In fact, Loo said, the success or lack thereof of particular fragmentation methods provides structural insights in and of itself.

"It points to a way, in the future, that when one has an unknown complex, stepping through the different forms of activation [and seeing which are effective] can give additional information about how that complex might be put together," he said. "One could almost set up a flowchart. Try this method first. If that doesn't fragment, then move on to this method. If it does fragment, that must be because [of a given structural feature]."

"Rather than going to crystallography or cryo-[electron microscopy], you could go through this flowchart to get some really unique spatial information before you go on to the other higher-resolution structural techniques that people use today," he said.

In terms of practical applications, Loo cited work his lab had done in Alzheimer's investigating a compound that appears to inhibit aggregation of the amyloid plaques characteristic of the disease.
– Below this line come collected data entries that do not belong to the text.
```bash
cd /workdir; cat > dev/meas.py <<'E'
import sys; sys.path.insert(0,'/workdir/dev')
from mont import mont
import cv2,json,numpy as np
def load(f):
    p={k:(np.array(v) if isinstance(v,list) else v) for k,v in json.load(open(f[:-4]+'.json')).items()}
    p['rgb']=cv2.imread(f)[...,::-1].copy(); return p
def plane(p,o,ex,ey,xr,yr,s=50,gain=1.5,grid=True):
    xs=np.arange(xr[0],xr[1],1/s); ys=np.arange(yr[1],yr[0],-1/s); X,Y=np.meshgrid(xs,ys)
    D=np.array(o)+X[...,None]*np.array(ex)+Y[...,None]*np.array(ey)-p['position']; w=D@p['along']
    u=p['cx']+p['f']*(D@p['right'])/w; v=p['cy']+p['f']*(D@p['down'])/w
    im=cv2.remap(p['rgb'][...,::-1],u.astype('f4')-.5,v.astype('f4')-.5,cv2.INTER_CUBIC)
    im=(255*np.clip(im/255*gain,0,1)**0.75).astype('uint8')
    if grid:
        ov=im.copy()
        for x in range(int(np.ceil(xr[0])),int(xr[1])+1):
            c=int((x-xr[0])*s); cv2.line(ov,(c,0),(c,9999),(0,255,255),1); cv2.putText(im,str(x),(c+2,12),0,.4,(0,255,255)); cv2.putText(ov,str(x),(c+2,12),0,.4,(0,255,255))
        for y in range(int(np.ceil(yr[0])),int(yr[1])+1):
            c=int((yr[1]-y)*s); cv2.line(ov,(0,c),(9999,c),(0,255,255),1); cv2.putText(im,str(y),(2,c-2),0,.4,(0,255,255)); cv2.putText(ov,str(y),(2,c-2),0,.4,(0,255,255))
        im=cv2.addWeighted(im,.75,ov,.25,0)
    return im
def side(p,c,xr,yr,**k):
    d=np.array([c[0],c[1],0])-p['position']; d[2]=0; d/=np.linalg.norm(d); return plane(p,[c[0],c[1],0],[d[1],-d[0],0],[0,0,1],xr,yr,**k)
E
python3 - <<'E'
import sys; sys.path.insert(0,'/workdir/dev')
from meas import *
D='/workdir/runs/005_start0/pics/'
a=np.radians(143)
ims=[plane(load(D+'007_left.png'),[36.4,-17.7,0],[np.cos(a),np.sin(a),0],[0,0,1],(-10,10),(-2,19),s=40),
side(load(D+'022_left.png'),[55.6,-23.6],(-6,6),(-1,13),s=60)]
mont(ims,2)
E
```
"This ligand binds to the protein, and it prevents the protein from aggregating," he said. "We've been trying to understand how this ligand binds to the protein, and we've published several papers on using the [mass spec] technique to locate where that ligand is binding on the protein."

"These proteins don't crystallize very well, and so our information is very unique," he added. "It gives the people who are developing that compound a handle on what amino acids, what structures of amino acids, this ligand binds to. And perhaps we could use that for modeling efforts to understand how the drug actually prevents aggregation in those kinds of neurological diseases."

Such an approach is generally applicable, Loo suggested. "I can see pharmaceutical companies using this technique to pinpoint ligand-binding, to see where a small molecule drug binds on their [target] protein."

"We haven't considered therapeutic proteins like antibodies yet, but I could see that coming as well," he added.

Loo noted that while the study focused on FTICR, he expects Orbitraps, due to their much smaller footprint and greater simplicity of maintenance and operation, will probably become the instrument of choice for such work as Thermo Fisher Scientific and collaborating researchers continue to add to fragmentation methods to these machines.

"Orbitraps, once they become more flexible with respect to the users' needs [with regard to native mass spec], will probably be the way to go," he said. "But I don't want to shove FTICRs under the rug yet."